2 de mayo de 2001. Miércoles. Corrida de toros. Abono.

Seis toros de Victoriano del Río.

Joselito (rosa y oro): saludos tras petición y silencio.
Finito de Córdoba (rioja y oro): silencio y oreja.
Manuel Caballero (grana y oro): silencio y división de opiniones.

Saludó en el sexto José Antonio Carretero. Buena actuación del picador Manuel Muñoz en el quinto. Buena labor de Cruz Vélez. Lluvia intermitente durante toda la corrida.

Carlos Crivell

La corrida se escapaba por los caminos de la vulgaridad y el aburrimiento cuando salió a la plaza el quinto. Todos parecían dormidos en la plaza: toros, toreros y público. Alguien se había metido con el ganadero, porque los toros carecían de vibración. Mal rato para Victoriano del Río.

El quinto era un toro de los que enamoran al buen aficionado. De nombre Disparate. Después de los lances de recibo de Finito, el bello astado derribó al picador Manuel Muñoz, que en un alarde torero le recetó un gran puyazo casi desde el suelo.

Ese quinto sale a la plaza con la luz tibia de la anochecida asomando por los arcos maestrantes. No es de día, viene la noche, la plaza se ilumina con esos focos insuficientes y todo parece penumbra. La luz del toreo de Finito al toro Disparate aclaró la tarde. Toreo de luz intensa en los naturales más perfectos de lo que llevamos de Feria.

Desde la salida del burel hasta que Finito paseó el ruedo con un sombrero cordobés en la mano, la luz de la plaza se había transformado. La noche creció despacio, tan lentamente como hizo el toreo por naturales Juan Serrano.

Fueron dos tandas apenas en las que recogió al animal, lo templó en su arrancada, barrió el albero con la pampa de su muleta y remató por debajo de la pala del pitón. Cada natural justificaba una corrida entera, no cabe más empaque ni buen gusto en un matador de toros.

Muerto el buen toro de Victoriano del Río, el torero paseó el anillo con un sombrero cordobés en la mano.
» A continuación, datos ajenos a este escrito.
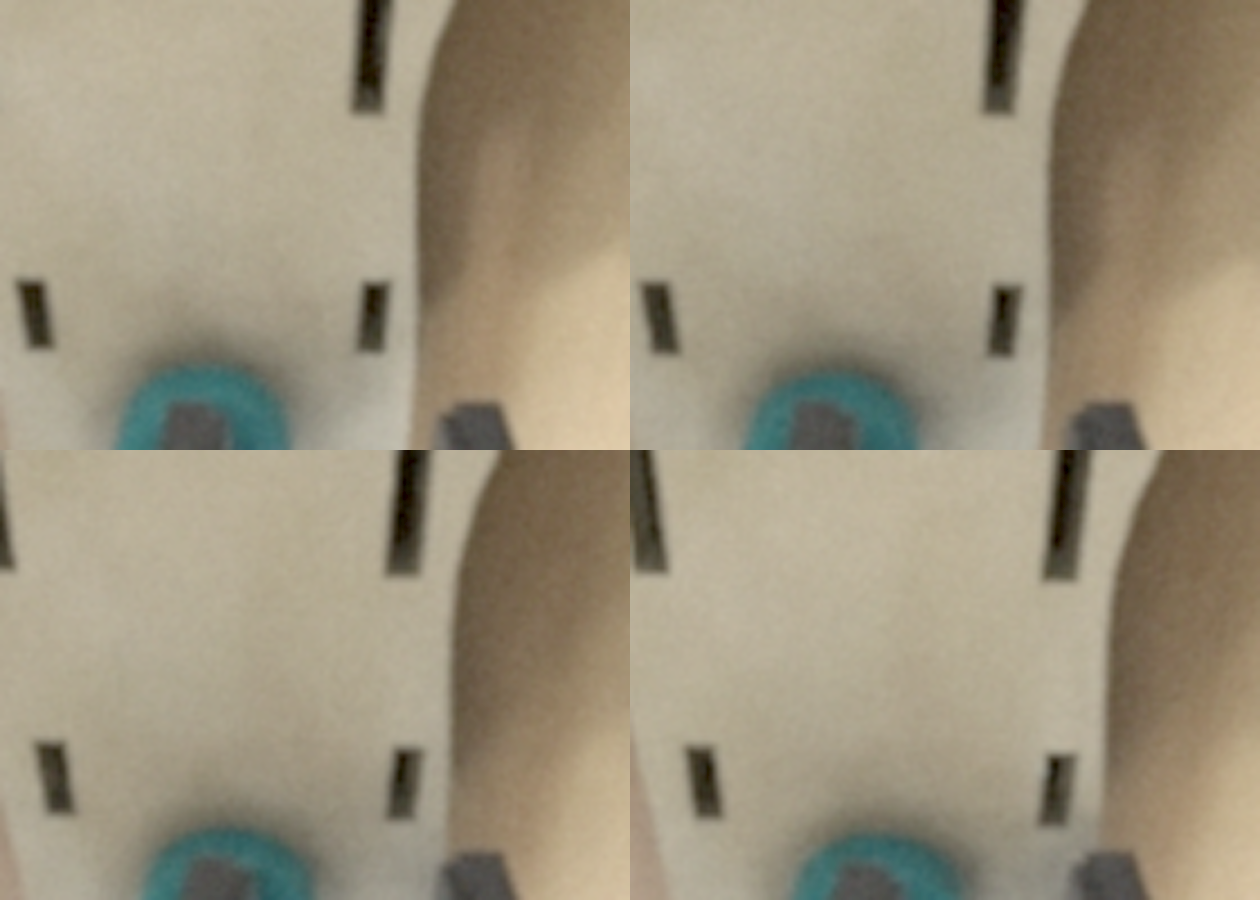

Ya era de noche, ahora las luces tenían más intensidad, tal vez porque no querían dejar a media luz el triunfo de un artista de Córdoba en la Maestranza.

La lidia del quinto fue el epicentro de un festejo que a su mitad parecía liquidado por cansancio. Joselito despertó a todos con su soberbio estoconazo al primero. Lo malo de su faena fue la intermitencia, ahora uno bueno, ahora una paradita, ahora una muleta rota y así sucesivamente.

El aficionado salió preocupado con el talante de Manuel Caballero.